I put it the fish at the crossroads as an offering.  

A cat came by and devoured the fish quite quickly.  

That is always an auspicious sign.

The crazy thing was that during the ritual, that man sent me an email concerned that I was avoiding him. 

How did he know that I worry about us spending too much time together?

I'm not avoiding him...I just don't want for us to have our hearts broken again. 

If there is someone better....I'd like him to find her. 

If I am monopolizing his time, how is he going to find her? 

He's a close friend. 

That changes things. 

Doesn't it? 

If I break his heart, I can't console him. 

I am loathe to break his heart. 

If he breaks mine, I lose a friend. 

That makes me quite vulnerable here.

I just want to be sure before I proceed. 

This may or may not make sense. 

Nothing in my life makes sense. 

I just want to be absolutely certain that I don't screw up. 

It's like he knows that I'm terrified.

Long story short, I see him again on Saturday.  

I'll thank the Gods again tomorrow. 

Tomorrow is the perfect day to thank Isis and Osiris for the return of the floods, for water, for the fertile soil to grow the crops.  Tomorrow is the perfect new moon to thank them. 

The astrology of the time of year is interesting, especially considering the unrest in Egypt right now. 

So....I guess honoring the Egyptian Gods of love, devotion, and changing circumstances is what I ought to do. 

I'd rather ask for a job but I guess I need to show a little more gratitude for the gifts in my life. 

Perhaps love and friendship are more important than material things. 

It's weird.....when I ask for this friend to get what his heart desires, he shows up!

I still don't see how we'd hook up. 

I like to fight wars. 

He likes to debate. 

I like to expose political secrets.

He likes to debate. 

I like to scheme.

Did I mention that he likes to debate? 

I don't know how we could win a revolution acting like that. 

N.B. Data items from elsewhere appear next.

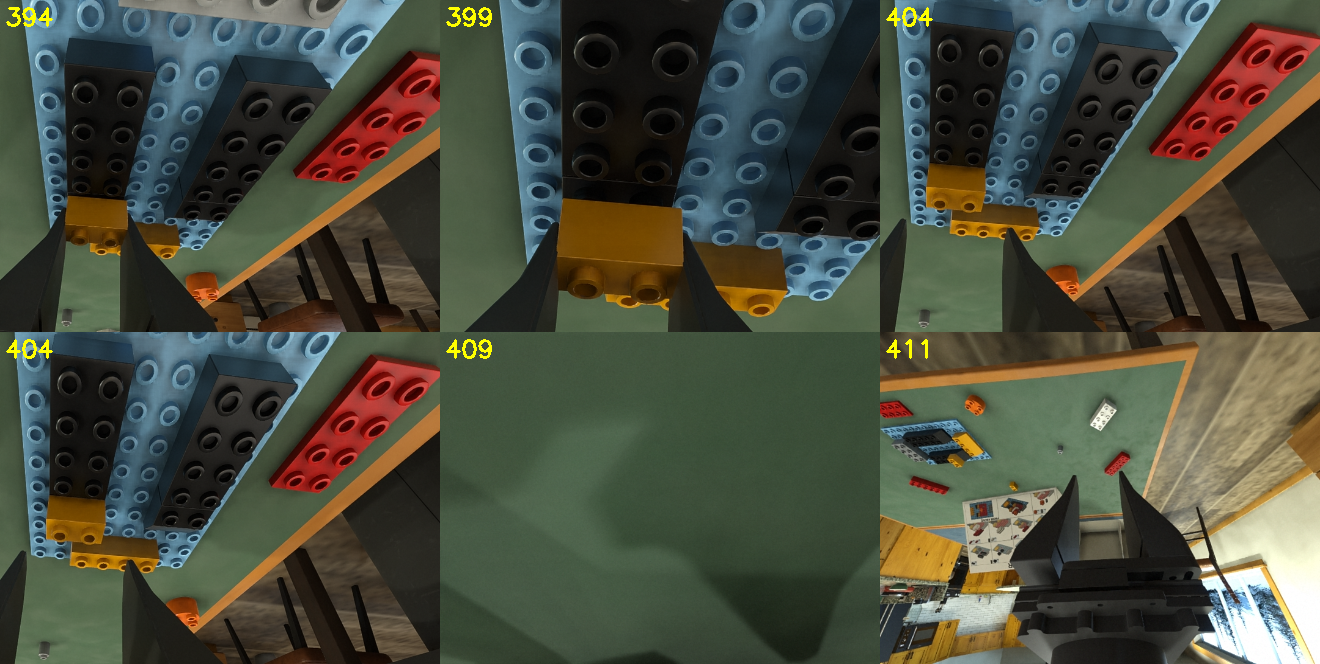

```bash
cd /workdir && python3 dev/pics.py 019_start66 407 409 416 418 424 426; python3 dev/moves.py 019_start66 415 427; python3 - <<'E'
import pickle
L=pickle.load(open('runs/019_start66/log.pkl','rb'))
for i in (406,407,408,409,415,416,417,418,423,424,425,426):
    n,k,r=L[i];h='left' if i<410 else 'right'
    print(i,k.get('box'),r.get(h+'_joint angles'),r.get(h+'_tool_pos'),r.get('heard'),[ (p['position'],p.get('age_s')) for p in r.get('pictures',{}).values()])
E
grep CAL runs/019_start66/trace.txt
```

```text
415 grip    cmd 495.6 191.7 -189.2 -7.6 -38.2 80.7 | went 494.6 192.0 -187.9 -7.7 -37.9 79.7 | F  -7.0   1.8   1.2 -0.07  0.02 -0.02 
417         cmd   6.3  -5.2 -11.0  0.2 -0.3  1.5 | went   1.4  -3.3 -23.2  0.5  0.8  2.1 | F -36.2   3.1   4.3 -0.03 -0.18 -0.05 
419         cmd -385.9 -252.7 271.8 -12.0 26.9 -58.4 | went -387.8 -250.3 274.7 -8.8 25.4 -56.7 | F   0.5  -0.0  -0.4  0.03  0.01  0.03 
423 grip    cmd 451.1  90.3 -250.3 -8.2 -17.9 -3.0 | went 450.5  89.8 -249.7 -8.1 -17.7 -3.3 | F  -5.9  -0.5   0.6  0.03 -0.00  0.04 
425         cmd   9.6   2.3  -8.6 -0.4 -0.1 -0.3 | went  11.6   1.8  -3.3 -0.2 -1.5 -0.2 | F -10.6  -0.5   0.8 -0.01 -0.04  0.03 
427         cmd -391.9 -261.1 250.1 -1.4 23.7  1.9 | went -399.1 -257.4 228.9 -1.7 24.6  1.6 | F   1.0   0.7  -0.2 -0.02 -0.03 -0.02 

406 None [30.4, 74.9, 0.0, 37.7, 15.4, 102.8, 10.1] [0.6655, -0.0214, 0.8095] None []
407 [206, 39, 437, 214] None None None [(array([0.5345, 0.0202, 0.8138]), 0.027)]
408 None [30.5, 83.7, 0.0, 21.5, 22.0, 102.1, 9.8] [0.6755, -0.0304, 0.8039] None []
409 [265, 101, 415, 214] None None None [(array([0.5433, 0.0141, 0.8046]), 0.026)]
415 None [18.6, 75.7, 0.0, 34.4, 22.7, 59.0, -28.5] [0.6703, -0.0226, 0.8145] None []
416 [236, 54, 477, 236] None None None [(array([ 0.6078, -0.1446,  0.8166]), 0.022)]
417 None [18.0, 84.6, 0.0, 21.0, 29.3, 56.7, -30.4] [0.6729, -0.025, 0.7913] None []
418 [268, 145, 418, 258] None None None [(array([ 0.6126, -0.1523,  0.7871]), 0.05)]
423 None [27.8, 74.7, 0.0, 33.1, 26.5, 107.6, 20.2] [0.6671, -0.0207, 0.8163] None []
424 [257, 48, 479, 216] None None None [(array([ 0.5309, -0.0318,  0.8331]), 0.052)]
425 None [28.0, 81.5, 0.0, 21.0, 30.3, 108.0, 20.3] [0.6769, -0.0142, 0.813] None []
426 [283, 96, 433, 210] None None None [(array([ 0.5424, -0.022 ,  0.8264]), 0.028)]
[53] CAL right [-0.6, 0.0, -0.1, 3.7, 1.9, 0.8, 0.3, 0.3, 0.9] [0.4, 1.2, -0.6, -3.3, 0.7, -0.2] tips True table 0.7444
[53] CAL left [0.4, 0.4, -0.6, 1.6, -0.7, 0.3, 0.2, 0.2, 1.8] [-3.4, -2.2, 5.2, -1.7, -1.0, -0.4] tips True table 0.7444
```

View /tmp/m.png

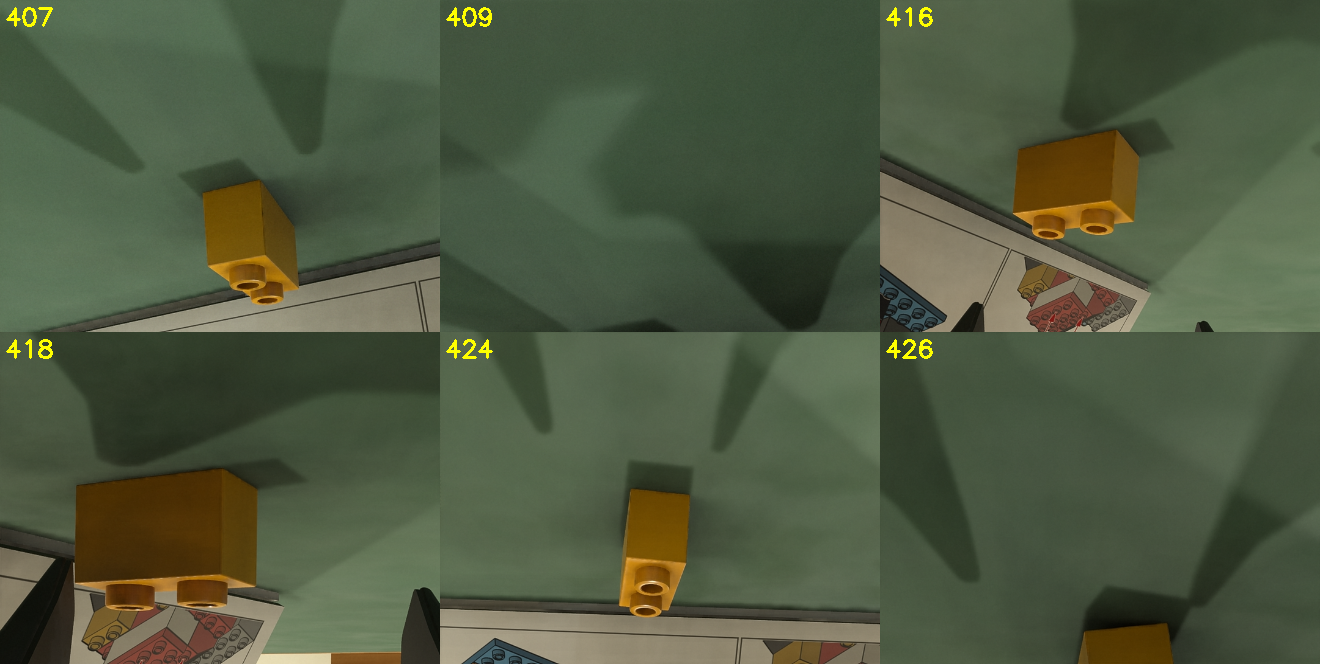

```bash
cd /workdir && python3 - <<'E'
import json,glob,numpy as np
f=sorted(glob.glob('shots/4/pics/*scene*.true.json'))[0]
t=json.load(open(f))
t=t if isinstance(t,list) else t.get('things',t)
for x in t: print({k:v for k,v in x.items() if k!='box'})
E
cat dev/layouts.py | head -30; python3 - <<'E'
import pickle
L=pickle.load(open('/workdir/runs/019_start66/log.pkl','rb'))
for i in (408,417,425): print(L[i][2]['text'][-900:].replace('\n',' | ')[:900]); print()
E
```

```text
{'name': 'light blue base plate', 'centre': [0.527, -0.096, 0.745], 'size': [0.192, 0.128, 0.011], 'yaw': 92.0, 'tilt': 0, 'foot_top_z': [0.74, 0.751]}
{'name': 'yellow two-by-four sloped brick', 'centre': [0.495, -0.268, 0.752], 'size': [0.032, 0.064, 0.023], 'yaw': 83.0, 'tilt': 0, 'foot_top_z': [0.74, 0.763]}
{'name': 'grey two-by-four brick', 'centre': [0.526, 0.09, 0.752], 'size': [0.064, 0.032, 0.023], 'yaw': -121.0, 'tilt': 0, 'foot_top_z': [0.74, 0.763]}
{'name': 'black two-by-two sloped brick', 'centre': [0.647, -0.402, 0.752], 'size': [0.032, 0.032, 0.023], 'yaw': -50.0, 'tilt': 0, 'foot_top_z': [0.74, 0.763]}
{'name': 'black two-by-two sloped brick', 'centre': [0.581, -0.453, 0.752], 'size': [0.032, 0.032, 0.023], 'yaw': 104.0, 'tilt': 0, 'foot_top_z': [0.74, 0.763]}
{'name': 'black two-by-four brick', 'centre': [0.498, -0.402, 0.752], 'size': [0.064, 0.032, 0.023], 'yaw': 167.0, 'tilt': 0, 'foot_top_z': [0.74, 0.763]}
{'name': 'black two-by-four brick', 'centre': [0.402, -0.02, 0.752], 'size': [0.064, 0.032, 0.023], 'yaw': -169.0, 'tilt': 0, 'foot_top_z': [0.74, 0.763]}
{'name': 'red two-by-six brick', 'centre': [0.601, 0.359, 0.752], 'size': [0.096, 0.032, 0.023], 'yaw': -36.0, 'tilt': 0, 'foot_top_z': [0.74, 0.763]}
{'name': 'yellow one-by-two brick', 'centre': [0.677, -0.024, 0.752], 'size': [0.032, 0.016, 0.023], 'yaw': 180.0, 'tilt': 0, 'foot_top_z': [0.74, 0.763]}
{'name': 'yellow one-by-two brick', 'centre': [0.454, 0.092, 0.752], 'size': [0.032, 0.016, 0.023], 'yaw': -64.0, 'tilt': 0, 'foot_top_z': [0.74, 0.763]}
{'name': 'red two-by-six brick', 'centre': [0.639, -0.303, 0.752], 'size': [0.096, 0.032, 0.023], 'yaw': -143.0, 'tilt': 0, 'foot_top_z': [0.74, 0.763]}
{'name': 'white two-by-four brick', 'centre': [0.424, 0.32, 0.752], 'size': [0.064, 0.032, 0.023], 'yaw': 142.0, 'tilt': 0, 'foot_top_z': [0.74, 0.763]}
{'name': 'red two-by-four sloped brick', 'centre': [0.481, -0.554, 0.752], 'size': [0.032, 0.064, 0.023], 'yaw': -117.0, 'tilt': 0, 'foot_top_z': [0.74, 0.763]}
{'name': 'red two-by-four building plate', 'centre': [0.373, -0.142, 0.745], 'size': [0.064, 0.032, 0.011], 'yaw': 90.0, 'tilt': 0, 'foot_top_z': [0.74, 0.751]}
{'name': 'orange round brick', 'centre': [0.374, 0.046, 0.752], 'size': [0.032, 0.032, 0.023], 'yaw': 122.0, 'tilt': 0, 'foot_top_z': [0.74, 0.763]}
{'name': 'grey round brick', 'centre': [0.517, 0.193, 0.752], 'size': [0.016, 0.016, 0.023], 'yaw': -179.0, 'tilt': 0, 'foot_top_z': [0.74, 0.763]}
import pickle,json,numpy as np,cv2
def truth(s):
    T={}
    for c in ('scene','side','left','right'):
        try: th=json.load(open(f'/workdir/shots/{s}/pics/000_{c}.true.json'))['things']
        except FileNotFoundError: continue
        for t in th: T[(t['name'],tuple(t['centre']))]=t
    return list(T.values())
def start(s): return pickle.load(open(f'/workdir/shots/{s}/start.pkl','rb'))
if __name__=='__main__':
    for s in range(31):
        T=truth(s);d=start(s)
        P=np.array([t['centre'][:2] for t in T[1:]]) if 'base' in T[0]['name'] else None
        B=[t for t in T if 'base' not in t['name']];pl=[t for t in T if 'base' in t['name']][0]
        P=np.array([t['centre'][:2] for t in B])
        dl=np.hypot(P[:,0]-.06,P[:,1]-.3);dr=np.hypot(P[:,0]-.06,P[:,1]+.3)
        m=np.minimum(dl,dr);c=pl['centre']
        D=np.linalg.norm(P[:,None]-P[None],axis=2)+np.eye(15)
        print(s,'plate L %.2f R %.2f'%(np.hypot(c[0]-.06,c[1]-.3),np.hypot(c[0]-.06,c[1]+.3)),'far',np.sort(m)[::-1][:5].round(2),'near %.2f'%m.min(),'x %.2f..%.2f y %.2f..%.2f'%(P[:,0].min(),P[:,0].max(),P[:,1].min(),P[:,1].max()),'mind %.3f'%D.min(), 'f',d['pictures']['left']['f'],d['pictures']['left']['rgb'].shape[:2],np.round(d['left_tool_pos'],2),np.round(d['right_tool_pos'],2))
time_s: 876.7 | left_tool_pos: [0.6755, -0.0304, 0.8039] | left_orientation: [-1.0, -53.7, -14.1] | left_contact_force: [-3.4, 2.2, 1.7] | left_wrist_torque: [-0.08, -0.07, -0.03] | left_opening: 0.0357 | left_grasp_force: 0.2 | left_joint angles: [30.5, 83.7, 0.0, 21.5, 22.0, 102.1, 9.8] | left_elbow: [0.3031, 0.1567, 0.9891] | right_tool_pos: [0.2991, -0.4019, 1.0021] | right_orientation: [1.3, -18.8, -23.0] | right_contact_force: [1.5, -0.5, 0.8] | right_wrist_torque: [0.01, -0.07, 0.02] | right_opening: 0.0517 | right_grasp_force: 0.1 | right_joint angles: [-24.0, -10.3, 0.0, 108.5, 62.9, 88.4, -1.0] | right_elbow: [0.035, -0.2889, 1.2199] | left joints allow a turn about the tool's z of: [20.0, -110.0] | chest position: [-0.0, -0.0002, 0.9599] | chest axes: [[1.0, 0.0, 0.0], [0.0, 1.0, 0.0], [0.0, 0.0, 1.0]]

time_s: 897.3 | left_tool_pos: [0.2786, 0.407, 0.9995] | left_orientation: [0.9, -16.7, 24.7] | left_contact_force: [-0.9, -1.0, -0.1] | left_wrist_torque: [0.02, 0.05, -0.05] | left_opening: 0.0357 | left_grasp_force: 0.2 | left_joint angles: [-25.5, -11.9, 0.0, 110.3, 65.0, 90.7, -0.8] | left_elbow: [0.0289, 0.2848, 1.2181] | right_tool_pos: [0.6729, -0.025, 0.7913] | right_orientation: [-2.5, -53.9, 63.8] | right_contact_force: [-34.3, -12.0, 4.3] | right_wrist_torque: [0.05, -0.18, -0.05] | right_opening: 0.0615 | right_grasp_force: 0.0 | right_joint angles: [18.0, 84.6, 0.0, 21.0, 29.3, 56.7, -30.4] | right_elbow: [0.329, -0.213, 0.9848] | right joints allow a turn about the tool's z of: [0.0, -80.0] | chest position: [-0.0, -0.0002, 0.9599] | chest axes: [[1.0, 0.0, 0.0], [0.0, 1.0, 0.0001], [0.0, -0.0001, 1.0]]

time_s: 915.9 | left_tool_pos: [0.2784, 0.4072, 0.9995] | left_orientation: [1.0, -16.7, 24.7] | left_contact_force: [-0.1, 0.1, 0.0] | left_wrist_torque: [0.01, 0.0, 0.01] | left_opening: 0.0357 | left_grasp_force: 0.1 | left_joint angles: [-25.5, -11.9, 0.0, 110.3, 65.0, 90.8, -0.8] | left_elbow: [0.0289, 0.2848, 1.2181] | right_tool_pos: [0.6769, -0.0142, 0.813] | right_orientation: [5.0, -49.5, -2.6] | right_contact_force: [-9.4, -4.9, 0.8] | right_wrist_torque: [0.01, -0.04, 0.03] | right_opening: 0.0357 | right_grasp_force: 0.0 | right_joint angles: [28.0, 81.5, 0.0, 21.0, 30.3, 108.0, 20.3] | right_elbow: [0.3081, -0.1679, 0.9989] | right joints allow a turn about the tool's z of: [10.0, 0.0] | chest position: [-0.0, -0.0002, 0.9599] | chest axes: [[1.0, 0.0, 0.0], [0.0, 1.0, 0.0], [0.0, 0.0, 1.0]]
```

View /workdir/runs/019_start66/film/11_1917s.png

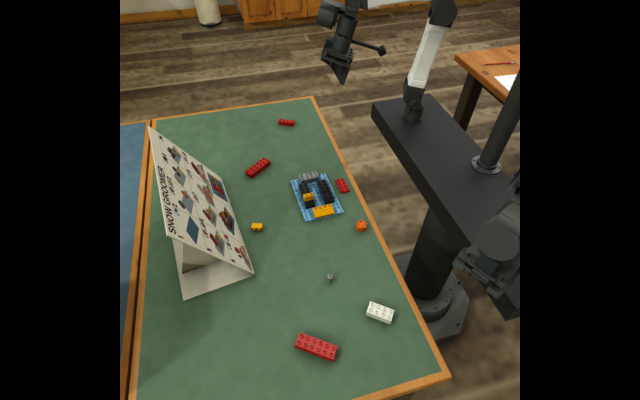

The weird thing is that the word "revolution" is spelled "R-love-ution" in a movement he took in part of a couple of years ago.  At the time, I thought was cute.  Now, I don't know what to think.  I thought that would be the beginning and the end of the word love with this guy. 

Maybe? 

Maybe not? 

I don't know.

Maybe the Gods see something here that I don't quite understand. 

I'll trust them. 

They've never steered me wrong in the past. 

Love ya,

S. 


 


Popular posts from this blog

Stalker Proxy Phone Calls

What kind of songs do narcissistic stalkers sing?  I imagine they sing songs like this.   I am grateful now that I understand why the stalker has people call  but   wish they'd listen when I ask them not to call again.  I probably should document this somewhere.  My ex was talking to an old friend of mine from high school on a daily basis.  She is his cousin.   I had to quit talking to her when she'd ask me to plan parties and then refuse to give me the guest list saying that the attendees would only be me, her, my stalker Shannon, and my NPD mother-in-law.   She wanted me to plan interventions.   This happened with a baby shower.  It also happened with a wedding.  The in-laws put together a fake wedding trying to host an intervention to shame me and my ex into doing things for them (like quit school and give them my car).   I had to cut this so-called friend off over that in 2004....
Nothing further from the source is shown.